Multi-messenger. Event GW170817 (August 17, 2017) opened the era: neutron-star merger detected by LIGO/Virgo, then gamma-ray burst 1.7 s later by Fermi, then optical kilonova AT2017gfo in NGC 4993 identified 11 hours later by Swope (Chile). More than 70 observatories followed up. This cascade measured H₀ by standard siren, verified heavy-metal production (gold, platinum) in kilonovae, and constrained the speed of gravitational waves to c.

Not to be confused with

Several confusions deserve to be cleared up.

Gravity waves. In English, 'gravity waves' (without 'al') denote surface waves in a fluid under gravity — ocean waves, atmospheric ripples. Unrelated. 'Gravitational waves' (with 'al') are the spacetime waves. The linguistic trap is easy and worth avoiding.

Static gravitational force. The Newtonian attraction between two masses at rest is not a wave — it is a static field. A gravitational wave appears only when a mass accelerates (more precisely when the system's quadrupole moment varies). A symmetrically rotating object emits no waves.

Graviton. Hypothetical particle of quantum gravity, the quantum of a gravitational wave — analogue of the photon for light. No individual detection foreseeable in the short term (absurdly small cross-sections). Gravitational waves, on the other hand, are classical phenomena perfectly described by general relativity without needing quantization.

Gravitational lensing.

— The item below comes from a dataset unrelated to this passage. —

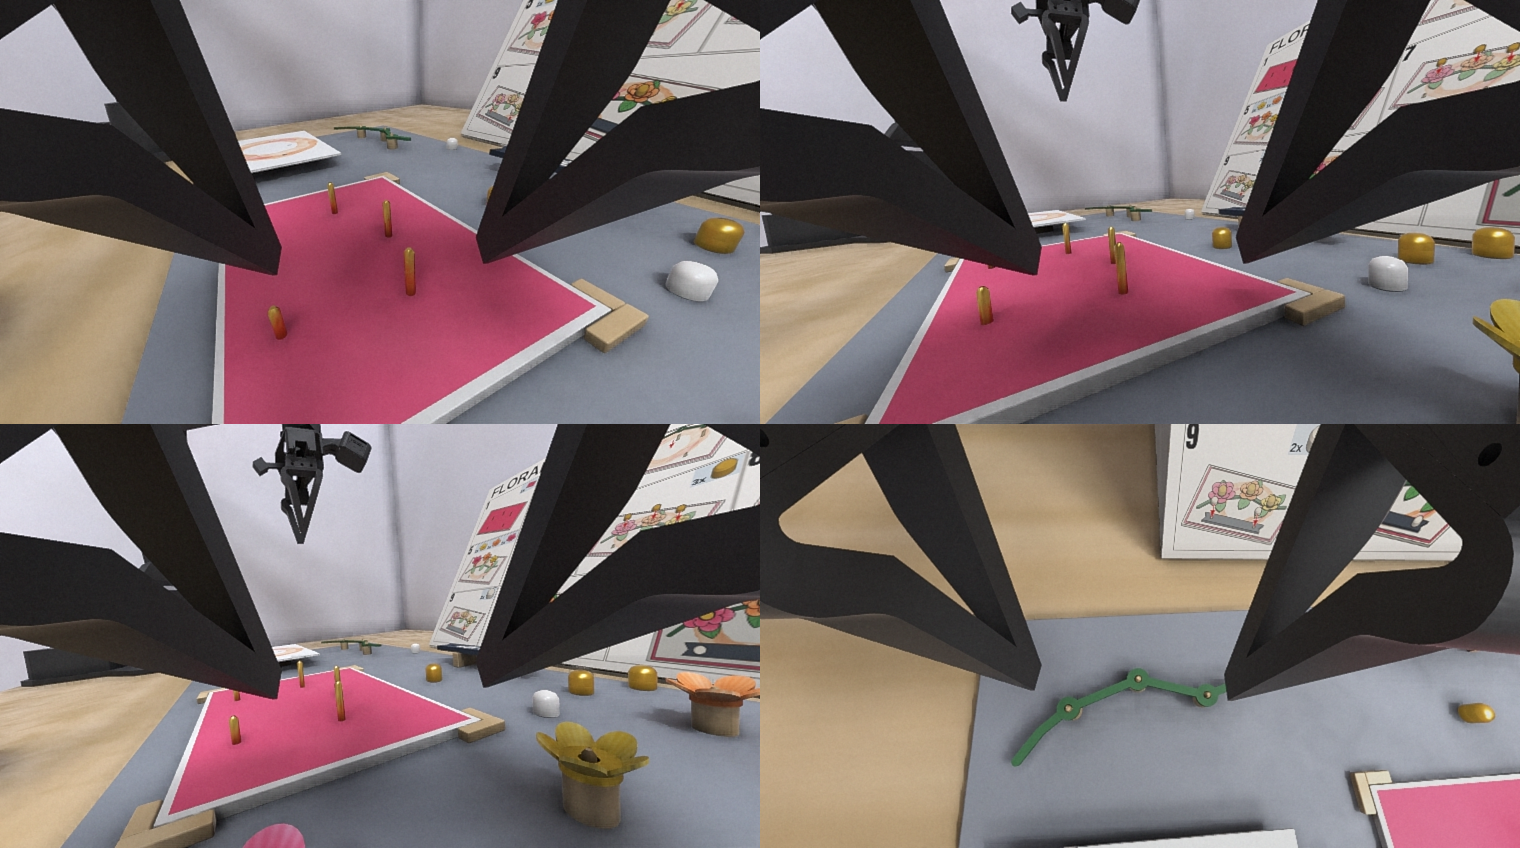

Static effect, tied to spacetime curvature by a mass at rest. Both phenomena stem from general relativity but operate differently: the lens bends light; the wave carries energy through the vacuum.

Electromagnetic waves. Gravitational and EM waves both propagate at c, both carry energy, both are emitted by accelerated masses/charges. But EM waves are dipolar (standard linear polarizations) and emitted by electric charges, whereas gravitational waves are quadrupolar (2 tensor modes + and ×) and emitted by any mass in asymmetric acceleration.

Gravitational radiation vs. gravitational wave. The two terms are synonyms in scientific literature. By analogy: 'electromagnetic radiation' and 'electromagnetic wave' describe the same phenomenon, depending on whether the energy or wave aspect is emphasised.